Capacity constraints
Weve been having capacity constraints because of wage pressures, high fuel costs and not being able to get skilled labour. But now youre going to be getting civil people coming back from mining, when fuel and steel are much cheaper, and it will make big projects much more viable than in the immediate past.
For example, companies like Chevron are looking at projects like Gorgon at Karratha in WA, a massive LNG project. No-one has a real idea of the cost although there have been estimates of $50bn to build five LNG chains over several decades.
If that went ahead, relatively soon there might only be a 30% decline in mining and heavy industry infrastructure construction, instead of 50%, Hart said. The concerns for us are that states like WA and Queensland, have relied a lot for revenue on the general economic uplift supplied by the mining boom. We have all the right rhetoric coming from governments but it will be very hard to keep infrastructure spending up at the levels they have been over the last few years, if revenue falls much.

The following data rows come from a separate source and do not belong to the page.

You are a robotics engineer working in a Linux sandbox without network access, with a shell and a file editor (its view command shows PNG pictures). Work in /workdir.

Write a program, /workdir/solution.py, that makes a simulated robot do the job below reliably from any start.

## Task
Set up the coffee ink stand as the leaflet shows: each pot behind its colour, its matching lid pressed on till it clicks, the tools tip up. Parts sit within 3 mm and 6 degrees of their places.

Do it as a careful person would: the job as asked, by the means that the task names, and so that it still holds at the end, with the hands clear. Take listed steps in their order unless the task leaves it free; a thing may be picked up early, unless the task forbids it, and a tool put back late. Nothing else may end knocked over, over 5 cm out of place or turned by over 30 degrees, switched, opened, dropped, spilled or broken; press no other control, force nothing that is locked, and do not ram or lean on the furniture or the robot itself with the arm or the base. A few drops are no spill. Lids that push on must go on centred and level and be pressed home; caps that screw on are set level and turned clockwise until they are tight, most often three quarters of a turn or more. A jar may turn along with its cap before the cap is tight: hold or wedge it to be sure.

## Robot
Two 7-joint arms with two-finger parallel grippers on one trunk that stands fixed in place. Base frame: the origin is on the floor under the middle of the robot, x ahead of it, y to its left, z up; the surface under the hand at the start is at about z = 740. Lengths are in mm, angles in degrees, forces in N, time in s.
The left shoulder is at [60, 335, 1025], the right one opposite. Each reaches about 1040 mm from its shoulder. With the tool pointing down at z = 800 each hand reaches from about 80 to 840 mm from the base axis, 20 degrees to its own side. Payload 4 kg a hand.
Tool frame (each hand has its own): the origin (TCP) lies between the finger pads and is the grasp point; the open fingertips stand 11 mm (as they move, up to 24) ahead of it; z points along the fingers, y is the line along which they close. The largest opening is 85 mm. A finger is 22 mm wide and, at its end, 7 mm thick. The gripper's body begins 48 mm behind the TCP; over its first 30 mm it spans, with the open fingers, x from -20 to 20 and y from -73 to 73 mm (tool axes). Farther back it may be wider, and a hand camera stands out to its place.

Not surprisingly we have our biggest overall activity declines occurring in WA and Queensland. NSW will be declining in quite a big way too, because of the completion of port projects to handle more coal exports, the completion of the Sydney desalination plant and many other projects winding up.
Forever good
Hart said that last year he couldnt talk to construction people about the future, because they knew it was going to be good forever. Their biggest concern was just getting stuff done, let alone worry about what to do when the market turned, because that was going to be years away, he said.
Earthmover asked if BIS Shrapnel had more construction sector subscribers to its forecasting services than a year ago. Hart said no but there was a different mix.
Some in the industry are so pessimistic about the future that they are just not interested. But most of our subscribers big construction companies, equipment suppliers, equipment hire companies and material suppliers are interested. However I would have thought state and federal governments would have been more interested in this type of report because it shows them what the likely scenario is for the next five years.
Everyone talks doom and gloom but actually but there is a good opportunity for state governments to a lot of work at a much cheaper price, he said.